A de l’esprit humain posé la borne heureuse
Ces esprits qui semblaient de Dieu même éclairés,
Dans des feux éternels seront-ils dévorés ?
Porte un arrêt plus doux, prends un ton plus modeste,
Ami ; ne préviens point le jugement céleste ;

Respecte ces mortels, pardonne à leur vertu :
Ils ne t’ont point damné, pourquoi les damnes-tu ?
A la religion discrètement fidèle,
Sois doux, compatissant, sage, indulgent, comme elle ;
Et sans noyer autrui songe à gagner le port :
La clémence a raison, et la colère a tort.
Dans nos jours passagers de peines, de misères,
Enfants du même Dieu, vivons au moins en frères ;
Aidons-nous l’un et l’autre à porter nos fardeaux ;
Nous marchons tous courbés sous le poids de nos maux ;
Mille ennemis cruels assiègent notre vie,
Toujours par nous maudite, et toujours si chérie ;
Notre cœur égaré, sans guide et sans appui,
Est brûlé de désirs, ou glacé par l’ennui ;
Nul de nous n’a vécu sans connaître les larmes.

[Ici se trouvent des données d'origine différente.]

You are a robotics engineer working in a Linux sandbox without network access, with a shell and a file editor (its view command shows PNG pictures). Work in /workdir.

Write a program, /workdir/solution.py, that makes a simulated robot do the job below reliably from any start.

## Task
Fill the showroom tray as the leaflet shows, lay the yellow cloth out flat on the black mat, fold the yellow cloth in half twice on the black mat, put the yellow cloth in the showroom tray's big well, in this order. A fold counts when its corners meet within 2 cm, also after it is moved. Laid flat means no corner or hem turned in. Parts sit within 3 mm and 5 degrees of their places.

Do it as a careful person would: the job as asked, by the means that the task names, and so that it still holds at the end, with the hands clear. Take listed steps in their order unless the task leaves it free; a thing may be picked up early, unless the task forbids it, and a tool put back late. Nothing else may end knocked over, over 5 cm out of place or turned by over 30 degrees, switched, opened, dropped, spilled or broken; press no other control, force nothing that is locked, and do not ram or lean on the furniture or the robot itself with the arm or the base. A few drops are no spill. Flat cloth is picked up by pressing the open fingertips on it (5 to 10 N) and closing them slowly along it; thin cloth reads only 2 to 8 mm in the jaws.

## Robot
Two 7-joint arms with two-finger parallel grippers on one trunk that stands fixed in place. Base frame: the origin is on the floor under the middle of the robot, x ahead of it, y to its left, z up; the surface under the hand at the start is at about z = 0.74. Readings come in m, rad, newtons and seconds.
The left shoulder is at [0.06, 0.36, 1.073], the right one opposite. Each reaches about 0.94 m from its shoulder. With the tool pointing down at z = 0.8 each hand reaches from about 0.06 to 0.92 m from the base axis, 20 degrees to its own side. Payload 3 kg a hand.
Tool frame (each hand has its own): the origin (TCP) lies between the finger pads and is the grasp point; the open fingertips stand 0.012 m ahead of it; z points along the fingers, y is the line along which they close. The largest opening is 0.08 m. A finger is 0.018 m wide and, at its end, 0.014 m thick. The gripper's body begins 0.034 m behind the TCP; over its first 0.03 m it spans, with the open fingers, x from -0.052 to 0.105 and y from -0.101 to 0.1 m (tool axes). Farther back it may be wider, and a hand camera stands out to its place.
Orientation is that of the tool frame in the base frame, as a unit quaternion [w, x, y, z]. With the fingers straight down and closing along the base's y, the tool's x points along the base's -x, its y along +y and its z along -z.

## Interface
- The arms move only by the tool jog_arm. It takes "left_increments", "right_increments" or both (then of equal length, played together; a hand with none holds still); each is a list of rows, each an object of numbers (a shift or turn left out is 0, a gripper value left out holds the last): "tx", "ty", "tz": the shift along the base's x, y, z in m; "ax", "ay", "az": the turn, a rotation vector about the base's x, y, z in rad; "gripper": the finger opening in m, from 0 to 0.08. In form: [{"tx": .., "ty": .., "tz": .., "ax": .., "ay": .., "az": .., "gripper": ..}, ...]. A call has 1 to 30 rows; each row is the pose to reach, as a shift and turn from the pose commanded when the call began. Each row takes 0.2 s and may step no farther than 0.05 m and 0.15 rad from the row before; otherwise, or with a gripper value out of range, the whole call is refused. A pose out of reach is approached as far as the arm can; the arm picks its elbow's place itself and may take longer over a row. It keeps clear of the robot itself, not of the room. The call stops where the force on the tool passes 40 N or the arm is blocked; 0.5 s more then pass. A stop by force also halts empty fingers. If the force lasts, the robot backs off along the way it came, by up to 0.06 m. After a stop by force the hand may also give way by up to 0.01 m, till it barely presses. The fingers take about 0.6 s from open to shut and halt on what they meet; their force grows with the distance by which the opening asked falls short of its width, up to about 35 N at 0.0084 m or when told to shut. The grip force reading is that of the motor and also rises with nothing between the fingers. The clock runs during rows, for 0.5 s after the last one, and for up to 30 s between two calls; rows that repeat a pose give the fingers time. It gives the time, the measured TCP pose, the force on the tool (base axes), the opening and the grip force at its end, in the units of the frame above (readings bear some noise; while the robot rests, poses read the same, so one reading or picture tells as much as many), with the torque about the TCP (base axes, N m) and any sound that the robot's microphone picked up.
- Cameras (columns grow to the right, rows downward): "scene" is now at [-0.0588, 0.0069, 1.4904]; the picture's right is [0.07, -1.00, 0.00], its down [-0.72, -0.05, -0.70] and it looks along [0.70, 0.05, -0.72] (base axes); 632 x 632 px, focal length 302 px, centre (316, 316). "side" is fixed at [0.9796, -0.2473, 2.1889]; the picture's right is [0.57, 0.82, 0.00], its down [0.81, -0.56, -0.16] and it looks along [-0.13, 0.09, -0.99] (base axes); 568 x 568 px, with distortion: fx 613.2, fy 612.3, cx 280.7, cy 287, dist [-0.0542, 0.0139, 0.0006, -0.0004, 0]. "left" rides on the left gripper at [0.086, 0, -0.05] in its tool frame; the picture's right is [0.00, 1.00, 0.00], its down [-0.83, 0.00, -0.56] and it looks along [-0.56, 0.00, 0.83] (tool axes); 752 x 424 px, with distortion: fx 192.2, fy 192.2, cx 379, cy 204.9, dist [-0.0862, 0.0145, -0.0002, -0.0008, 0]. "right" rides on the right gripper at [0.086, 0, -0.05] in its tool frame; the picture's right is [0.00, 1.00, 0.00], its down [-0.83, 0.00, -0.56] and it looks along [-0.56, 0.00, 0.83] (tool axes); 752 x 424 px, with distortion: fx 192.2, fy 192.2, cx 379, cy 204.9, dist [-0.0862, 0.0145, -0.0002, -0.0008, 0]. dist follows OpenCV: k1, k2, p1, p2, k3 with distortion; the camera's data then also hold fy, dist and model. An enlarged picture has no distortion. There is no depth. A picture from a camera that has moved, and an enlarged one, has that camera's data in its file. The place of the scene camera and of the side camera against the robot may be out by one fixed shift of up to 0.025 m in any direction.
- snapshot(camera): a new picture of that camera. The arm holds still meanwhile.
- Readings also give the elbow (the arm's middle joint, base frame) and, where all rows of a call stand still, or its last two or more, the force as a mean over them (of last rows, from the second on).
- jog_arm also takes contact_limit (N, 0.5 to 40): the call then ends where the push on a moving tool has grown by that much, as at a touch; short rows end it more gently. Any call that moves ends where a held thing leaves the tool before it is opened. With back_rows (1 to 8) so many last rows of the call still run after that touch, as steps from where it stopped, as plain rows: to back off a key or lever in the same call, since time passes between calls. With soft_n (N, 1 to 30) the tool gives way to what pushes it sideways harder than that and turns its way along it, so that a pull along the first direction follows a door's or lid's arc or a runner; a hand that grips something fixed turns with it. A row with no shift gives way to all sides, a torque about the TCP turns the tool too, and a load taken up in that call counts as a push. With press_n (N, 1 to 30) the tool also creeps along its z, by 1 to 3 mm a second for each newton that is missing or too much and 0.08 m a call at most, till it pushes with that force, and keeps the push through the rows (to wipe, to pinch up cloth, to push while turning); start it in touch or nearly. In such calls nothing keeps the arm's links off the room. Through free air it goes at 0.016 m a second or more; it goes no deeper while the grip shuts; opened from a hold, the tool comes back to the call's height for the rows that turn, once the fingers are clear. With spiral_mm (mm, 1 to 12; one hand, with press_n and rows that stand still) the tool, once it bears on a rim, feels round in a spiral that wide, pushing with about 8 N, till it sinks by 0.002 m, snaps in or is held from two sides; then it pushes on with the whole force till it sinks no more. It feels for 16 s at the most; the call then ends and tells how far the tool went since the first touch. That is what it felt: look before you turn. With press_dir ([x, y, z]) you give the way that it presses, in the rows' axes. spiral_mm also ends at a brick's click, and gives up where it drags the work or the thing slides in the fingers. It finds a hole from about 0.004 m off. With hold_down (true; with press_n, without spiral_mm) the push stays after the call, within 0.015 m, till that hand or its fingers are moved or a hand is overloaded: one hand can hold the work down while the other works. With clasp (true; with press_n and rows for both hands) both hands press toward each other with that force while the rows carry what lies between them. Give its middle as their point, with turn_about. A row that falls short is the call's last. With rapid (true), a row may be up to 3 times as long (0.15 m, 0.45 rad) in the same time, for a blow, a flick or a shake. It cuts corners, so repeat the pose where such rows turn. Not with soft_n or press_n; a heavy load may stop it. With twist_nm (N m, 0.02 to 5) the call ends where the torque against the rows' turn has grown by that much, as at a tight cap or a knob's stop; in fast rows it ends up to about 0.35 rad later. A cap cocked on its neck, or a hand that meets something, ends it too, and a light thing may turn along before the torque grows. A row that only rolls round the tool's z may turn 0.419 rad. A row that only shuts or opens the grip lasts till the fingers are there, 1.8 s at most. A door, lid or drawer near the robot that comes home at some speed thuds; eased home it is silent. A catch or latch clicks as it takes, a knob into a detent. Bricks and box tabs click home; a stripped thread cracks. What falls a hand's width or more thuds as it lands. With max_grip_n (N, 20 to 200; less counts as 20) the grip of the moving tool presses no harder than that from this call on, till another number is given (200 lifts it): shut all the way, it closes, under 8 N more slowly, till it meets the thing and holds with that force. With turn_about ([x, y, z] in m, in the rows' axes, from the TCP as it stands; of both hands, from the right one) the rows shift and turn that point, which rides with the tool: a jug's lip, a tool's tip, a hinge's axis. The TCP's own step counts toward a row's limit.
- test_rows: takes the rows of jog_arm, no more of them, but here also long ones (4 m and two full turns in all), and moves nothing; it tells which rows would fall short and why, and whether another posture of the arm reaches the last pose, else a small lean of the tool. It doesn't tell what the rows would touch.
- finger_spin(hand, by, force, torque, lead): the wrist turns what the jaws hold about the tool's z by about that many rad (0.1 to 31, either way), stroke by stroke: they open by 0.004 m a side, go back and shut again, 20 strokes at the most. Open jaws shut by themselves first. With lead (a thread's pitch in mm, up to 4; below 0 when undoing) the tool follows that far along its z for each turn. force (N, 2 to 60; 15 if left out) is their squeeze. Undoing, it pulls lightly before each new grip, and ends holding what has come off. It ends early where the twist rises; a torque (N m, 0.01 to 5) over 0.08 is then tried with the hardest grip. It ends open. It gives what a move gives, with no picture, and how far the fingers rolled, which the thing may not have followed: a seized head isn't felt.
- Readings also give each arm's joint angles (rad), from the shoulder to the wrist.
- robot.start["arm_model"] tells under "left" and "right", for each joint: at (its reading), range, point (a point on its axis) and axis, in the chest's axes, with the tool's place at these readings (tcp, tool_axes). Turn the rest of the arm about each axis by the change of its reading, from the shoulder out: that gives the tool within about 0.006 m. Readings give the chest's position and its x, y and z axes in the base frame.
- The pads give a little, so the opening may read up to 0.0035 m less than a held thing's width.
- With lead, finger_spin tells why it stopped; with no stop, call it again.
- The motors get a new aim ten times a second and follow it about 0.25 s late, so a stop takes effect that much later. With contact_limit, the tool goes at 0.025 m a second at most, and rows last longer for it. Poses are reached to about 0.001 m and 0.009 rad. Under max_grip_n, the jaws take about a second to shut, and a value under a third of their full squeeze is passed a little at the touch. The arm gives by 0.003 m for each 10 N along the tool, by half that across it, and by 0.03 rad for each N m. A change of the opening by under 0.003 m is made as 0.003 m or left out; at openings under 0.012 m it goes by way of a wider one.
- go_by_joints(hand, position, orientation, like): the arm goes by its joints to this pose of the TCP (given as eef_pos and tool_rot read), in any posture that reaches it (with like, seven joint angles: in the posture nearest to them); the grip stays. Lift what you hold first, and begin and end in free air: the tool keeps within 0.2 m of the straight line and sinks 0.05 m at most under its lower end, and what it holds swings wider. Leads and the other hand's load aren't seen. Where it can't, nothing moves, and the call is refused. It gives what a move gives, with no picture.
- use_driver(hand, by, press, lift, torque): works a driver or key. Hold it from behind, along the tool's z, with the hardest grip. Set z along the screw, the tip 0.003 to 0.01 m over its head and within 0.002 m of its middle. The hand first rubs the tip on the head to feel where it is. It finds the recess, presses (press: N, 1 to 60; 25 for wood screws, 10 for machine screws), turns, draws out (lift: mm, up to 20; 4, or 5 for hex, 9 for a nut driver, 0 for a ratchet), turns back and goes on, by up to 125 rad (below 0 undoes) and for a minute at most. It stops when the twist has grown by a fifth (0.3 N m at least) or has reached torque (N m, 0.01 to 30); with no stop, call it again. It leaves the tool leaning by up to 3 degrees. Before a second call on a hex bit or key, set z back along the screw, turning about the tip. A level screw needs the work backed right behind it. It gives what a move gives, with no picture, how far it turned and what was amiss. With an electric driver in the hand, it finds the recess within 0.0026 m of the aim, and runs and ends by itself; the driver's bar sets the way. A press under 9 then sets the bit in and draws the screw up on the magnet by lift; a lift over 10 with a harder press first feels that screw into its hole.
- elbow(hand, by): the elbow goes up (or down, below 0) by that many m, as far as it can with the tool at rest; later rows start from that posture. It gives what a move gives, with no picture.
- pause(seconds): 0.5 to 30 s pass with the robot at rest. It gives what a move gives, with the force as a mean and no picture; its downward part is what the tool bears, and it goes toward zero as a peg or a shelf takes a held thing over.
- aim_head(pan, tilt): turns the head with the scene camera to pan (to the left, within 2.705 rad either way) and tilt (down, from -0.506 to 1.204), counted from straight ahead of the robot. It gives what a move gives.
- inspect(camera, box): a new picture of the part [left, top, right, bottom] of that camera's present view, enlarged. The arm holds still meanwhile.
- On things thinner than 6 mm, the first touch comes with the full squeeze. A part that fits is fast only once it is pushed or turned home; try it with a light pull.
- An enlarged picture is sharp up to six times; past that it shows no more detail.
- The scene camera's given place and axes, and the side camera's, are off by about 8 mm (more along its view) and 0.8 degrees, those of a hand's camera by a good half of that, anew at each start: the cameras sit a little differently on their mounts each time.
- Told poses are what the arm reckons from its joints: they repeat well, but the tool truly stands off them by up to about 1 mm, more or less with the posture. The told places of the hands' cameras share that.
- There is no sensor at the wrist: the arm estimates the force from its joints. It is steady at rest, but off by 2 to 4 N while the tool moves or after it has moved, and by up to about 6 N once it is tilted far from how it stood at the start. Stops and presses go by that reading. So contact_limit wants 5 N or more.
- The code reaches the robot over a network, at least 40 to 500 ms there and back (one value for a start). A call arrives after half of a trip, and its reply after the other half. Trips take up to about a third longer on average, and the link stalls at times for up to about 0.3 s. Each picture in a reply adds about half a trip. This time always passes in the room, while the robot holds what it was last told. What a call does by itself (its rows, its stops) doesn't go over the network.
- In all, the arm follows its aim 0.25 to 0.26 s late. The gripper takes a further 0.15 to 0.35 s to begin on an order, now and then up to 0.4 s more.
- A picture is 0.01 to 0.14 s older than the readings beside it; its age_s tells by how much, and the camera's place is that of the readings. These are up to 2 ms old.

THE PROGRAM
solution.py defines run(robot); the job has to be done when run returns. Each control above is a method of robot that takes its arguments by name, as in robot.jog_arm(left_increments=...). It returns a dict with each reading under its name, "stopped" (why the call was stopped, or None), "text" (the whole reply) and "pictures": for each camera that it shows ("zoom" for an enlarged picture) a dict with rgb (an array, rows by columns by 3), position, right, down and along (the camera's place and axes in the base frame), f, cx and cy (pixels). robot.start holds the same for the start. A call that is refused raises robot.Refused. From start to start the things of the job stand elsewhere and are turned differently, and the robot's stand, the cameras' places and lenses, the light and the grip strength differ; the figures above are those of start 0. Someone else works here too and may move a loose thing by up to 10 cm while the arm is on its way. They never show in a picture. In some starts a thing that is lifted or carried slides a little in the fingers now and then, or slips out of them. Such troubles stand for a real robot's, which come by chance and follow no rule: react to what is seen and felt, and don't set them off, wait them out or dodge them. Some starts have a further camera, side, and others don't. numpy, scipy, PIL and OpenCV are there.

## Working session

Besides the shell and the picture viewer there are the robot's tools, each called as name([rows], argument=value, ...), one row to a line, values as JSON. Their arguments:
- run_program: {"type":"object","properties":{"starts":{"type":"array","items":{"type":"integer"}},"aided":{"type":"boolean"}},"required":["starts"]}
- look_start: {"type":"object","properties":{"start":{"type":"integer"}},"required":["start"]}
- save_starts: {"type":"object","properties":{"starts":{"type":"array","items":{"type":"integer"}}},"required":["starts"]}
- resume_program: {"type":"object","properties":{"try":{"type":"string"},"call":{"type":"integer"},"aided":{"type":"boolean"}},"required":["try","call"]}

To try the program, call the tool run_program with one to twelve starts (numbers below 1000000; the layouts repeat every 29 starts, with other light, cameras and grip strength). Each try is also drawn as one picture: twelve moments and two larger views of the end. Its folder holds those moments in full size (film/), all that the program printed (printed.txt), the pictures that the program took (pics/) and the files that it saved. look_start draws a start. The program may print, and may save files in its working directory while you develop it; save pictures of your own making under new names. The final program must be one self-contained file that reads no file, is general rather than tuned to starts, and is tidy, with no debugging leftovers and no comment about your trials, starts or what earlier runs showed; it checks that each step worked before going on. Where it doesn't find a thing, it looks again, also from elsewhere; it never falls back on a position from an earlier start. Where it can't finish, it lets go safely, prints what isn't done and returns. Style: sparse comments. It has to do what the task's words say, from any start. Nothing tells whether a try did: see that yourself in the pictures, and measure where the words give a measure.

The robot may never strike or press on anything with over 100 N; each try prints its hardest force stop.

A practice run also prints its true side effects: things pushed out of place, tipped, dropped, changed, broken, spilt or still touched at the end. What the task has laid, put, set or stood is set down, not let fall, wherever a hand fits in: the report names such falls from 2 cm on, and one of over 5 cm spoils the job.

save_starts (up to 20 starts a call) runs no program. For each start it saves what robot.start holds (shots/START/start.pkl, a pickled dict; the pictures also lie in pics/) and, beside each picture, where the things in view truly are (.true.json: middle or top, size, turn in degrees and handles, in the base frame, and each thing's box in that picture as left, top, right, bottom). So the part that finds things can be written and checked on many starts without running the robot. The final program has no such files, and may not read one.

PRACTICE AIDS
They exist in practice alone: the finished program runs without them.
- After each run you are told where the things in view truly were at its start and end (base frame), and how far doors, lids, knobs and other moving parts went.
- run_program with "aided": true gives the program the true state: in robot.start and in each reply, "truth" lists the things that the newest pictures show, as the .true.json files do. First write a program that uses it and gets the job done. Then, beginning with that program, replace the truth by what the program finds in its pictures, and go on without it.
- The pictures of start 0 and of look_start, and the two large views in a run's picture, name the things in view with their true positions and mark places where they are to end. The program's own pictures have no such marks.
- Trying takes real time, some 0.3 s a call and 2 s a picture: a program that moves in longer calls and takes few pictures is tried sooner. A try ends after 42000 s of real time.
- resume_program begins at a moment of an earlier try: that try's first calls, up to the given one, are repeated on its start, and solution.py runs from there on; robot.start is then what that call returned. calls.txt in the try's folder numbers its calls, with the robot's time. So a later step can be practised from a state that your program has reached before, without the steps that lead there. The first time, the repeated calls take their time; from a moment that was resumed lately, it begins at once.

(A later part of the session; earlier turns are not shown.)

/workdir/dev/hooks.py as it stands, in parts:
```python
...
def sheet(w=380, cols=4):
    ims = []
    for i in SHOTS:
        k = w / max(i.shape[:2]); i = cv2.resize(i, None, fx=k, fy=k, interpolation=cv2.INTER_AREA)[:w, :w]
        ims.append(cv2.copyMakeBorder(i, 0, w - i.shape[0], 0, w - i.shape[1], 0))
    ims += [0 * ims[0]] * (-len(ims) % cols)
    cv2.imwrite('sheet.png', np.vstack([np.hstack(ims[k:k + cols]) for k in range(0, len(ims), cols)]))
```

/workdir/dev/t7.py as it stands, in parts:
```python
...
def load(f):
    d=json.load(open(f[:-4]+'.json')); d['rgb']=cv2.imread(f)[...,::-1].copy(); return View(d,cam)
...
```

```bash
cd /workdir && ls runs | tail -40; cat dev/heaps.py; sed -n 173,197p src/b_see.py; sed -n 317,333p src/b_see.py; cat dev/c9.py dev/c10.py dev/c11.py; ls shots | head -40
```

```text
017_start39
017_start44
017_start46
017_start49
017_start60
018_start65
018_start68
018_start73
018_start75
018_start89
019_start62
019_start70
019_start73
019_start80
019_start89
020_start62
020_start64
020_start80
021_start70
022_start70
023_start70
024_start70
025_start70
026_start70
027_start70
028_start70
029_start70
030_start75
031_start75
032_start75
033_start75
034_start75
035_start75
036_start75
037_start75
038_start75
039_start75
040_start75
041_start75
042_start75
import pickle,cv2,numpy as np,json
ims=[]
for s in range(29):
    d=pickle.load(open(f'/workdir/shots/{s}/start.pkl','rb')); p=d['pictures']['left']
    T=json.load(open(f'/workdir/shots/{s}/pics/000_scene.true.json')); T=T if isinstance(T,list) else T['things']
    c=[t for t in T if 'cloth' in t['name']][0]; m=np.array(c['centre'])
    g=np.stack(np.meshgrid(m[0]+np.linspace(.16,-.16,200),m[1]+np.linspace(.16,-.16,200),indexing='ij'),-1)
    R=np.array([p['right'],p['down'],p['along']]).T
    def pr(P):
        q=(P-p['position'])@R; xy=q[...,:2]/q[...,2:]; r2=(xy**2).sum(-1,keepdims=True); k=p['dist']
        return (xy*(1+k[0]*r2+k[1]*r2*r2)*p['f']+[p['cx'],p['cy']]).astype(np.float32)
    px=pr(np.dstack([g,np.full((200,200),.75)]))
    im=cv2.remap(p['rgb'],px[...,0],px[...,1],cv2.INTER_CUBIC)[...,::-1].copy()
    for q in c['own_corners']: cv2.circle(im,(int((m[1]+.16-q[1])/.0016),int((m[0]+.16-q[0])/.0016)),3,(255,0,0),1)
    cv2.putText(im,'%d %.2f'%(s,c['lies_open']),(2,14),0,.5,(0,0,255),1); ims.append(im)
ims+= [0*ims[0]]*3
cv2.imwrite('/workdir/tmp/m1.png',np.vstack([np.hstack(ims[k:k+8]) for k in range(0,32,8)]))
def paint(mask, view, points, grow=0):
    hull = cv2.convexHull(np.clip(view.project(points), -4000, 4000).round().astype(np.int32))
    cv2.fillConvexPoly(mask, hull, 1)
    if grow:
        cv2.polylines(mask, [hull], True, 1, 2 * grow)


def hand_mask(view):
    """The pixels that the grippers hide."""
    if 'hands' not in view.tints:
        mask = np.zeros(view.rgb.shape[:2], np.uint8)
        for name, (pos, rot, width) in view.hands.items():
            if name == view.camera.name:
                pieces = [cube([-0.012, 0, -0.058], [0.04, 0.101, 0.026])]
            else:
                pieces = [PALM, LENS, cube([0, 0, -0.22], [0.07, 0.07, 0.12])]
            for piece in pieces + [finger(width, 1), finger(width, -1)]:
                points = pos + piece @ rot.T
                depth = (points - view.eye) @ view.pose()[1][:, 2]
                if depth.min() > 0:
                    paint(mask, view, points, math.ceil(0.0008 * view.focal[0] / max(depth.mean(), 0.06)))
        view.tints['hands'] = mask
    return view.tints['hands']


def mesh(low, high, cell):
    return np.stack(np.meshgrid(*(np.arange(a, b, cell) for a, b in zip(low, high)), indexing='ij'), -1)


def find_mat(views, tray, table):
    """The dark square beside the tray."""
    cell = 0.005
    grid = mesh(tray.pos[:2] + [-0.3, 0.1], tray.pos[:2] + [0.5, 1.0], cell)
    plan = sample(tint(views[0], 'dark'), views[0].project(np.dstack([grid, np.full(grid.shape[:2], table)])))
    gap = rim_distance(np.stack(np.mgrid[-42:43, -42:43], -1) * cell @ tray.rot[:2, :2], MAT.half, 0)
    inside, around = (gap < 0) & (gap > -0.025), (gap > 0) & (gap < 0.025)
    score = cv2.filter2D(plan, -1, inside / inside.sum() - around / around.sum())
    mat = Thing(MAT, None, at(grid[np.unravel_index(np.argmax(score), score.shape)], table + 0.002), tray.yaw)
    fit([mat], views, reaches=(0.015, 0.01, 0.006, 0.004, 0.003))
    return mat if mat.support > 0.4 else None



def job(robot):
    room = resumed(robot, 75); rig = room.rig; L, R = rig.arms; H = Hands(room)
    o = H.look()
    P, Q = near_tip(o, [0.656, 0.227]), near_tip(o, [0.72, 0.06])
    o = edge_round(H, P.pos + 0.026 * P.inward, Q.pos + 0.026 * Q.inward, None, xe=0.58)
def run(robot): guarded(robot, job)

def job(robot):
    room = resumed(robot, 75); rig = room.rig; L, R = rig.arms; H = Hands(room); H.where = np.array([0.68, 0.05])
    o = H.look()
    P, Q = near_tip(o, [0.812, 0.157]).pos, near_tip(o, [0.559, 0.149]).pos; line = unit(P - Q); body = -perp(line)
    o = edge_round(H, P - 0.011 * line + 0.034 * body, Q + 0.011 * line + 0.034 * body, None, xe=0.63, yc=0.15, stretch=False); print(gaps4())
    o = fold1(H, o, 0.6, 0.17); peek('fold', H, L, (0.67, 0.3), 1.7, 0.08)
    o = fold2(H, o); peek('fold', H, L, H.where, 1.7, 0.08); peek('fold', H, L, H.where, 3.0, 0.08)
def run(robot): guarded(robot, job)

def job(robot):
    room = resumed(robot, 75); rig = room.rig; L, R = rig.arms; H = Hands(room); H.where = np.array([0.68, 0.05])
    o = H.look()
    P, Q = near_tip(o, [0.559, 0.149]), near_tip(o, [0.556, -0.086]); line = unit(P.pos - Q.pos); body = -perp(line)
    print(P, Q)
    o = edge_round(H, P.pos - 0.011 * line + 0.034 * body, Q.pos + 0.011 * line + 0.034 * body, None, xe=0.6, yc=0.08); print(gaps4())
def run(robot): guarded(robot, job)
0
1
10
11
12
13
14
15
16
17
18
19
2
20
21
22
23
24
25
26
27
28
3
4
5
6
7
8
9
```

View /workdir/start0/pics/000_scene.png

De la société les secourables charmes
Consolent nos douleurs, au moins quelques instants :
Remède encor trop faible à des maux si constants.
Ah ! n’empoisonnons pas la douceur qui nous reste.
Je crois voir des forçats dans un cachot funeste,
Se pouvant secourir, l’un sur l’autre acharnés,
Combattre avec les fers dont ils sont enchaînés.


  1. Chaque homme signifie clairement chaque particulier qui veut s’ériger en législateur ; et il n’est ici question que des cultes étrangers, comme on l’a déclaré au commencement de la première partie. (Note de Voltaire, 1756.)
  2. On ne pouvait prévoir alors que les flammes détruiraient une partie de cette ville malheureuse, dans laquelle on alluma trop souvent des bûchers. (Note de Voltaire, 1756.)
  3. Les Turcs appellent indifféremment les chrétiens infidèles et chiens. (Note de Voltaire, 1756.)
  4. On respecte cette maxime : « Hors de l’Église point de salut ; » mais tous les hommes sensés trouvent ridicule et abominable que des particuliers osent employer cette sentence générale et comminatoire contre des hommes qui sont leurs supérieurs et leurs maîtres en tout genre : les hommes raisonnables n’en usent point ainsi. L’archevêque Tillotson aurait-il jamais écrit à l’archevêque Fénelon : « Vous êtes damné ? » et un roi de Portugal écrirait-il à un roi d’Angleterre qui lui envoie des secours : « Mon frère, vous irez à tous les diables ? » La dénonciation des peines éternelles à ceux qui ne pensent pas comme nous est une arme ancienne qu’on laisse sagement reposer dans l’arsenal, et dont il n’est permis à aucun particulier de se servir. (Note de Voltaire, 1756.)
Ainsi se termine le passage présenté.